Sprout – Day 18

(Today’s post is in letter form)

Dear God –

I’m writing today not for myself but for someone I love. She is a sister and a friend.

Lord, I can’t begin to describe the tumultuous emotions I feel for her and what she’s going through. I understand that You have a plan and a purpose for her but right now, as an outsider, I wonder what it is. I don’t doubt Your ability to heal, to grow, to propel forward, but when the picture is so small and the wounds are so fresh, I know from past experience that doubt happens.

I pray for a support group to encompass her. May she be willing to accept their support and learn that leaning is okay.

I pray for strength because I’m sure she feels weak. You said that Your strength is sufficient. Make that real for her.

I pray for peace because being in a storm sucks. Move her from the outside of the storm into the eye of the storm where it’s calm and she’s protected.

I pray for finality. That probably sounds really odd but, God, I know it’s not. It’s closure, that sense of something finally being done, let go of, put to rest at last.

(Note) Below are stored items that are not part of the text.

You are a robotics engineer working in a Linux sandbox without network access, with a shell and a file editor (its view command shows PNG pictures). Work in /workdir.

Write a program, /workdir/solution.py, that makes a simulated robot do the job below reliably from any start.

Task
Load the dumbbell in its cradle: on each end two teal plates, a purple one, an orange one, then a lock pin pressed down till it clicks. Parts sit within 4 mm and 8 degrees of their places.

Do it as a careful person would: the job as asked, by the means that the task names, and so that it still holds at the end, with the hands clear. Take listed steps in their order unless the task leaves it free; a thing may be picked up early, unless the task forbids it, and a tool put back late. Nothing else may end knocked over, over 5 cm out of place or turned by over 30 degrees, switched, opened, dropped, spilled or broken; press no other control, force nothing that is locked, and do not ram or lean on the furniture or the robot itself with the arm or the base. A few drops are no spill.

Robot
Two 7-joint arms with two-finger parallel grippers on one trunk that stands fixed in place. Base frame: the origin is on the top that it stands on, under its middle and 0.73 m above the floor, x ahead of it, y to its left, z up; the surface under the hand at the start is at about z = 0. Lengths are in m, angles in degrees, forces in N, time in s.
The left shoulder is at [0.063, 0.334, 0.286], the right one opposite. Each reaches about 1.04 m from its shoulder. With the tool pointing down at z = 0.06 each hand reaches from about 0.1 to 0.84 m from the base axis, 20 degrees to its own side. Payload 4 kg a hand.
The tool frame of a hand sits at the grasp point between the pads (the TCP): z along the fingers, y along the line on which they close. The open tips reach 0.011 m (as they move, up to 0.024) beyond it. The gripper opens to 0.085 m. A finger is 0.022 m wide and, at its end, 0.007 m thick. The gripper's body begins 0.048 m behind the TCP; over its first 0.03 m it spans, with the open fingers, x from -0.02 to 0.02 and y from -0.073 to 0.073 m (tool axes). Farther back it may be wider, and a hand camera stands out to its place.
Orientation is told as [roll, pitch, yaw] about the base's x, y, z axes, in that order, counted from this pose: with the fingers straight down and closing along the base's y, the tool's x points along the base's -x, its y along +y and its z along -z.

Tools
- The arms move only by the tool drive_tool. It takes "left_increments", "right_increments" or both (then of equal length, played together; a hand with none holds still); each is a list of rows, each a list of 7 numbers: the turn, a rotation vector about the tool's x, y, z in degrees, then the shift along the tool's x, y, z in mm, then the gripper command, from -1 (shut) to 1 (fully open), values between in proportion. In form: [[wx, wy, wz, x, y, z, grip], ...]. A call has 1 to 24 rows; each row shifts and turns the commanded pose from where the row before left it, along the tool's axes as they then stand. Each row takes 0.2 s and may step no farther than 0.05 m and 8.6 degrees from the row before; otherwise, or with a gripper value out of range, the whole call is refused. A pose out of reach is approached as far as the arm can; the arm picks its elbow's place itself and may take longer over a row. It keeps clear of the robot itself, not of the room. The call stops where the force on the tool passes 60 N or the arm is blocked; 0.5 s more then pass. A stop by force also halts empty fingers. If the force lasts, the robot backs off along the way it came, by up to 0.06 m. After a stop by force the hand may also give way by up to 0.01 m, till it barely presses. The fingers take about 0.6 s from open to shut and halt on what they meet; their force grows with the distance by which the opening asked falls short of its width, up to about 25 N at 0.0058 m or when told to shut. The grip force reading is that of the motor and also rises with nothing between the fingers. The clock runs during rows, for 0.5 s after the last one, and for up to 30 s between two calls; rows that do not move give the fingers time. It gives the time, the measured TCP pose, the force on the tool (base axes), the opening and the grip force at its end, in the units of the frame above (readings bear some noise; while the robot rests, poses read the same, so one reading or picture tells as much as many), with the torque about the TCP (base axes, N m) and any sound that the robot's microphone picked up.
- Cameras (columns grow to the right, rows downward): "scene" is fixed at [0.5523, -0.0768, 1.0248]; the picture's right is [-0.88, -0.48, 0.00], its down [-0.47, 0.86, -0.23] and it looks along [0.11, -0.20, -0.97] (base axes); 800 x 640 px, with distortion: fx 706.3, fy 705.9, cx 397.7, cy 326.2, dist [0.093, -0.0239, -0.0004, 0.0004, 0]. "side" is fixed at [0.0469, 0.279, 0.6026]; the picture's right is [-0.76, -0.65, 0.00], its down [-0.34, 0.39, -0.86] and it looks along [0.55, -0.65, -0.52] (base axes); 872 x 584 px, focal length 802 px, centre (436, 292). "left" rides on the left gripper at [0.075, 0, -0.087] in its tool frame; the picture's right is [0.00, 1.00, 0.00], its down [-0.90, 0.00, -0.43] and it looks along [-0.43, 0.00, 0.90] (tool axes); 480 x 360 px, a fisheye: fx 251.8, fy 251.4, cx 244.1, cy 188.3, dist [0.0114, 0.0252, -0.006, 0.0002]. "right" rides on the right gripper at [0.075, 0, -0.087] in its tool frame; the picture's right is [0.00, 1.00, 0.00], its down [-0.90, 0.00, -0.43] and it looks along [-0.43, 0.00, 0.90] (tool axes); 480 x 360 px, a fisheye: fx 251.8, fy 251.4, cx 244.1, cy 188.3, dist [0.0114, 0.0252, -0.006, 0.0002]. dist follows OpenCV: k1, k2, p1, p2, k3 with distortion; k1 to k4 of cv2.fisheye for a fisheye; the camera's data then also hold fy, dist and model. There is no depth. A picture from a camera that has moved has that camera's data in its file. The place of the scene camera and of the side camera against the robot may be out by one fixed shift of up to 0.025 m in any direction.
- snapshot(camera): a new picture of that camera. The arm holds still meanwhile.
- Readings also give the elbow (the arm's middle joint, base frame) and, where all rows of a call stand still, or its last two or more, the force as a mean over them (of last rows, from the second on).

I pray for comfort. Wrap her in Your arms, let her know You’re still there.

There’s so much I could pray for for my sister and friend, God, but I don’t have enough words to put it into writing or even to say it out loud. So here’s my heart, my prayer, laid out before You on her behalf.

In this time of uncertainty, I believe in Your plan for her, Your love for her, and how much You want her to grow.

Grow her, God. Let her see this is worth it. Grow her into the woman You know she’ll become.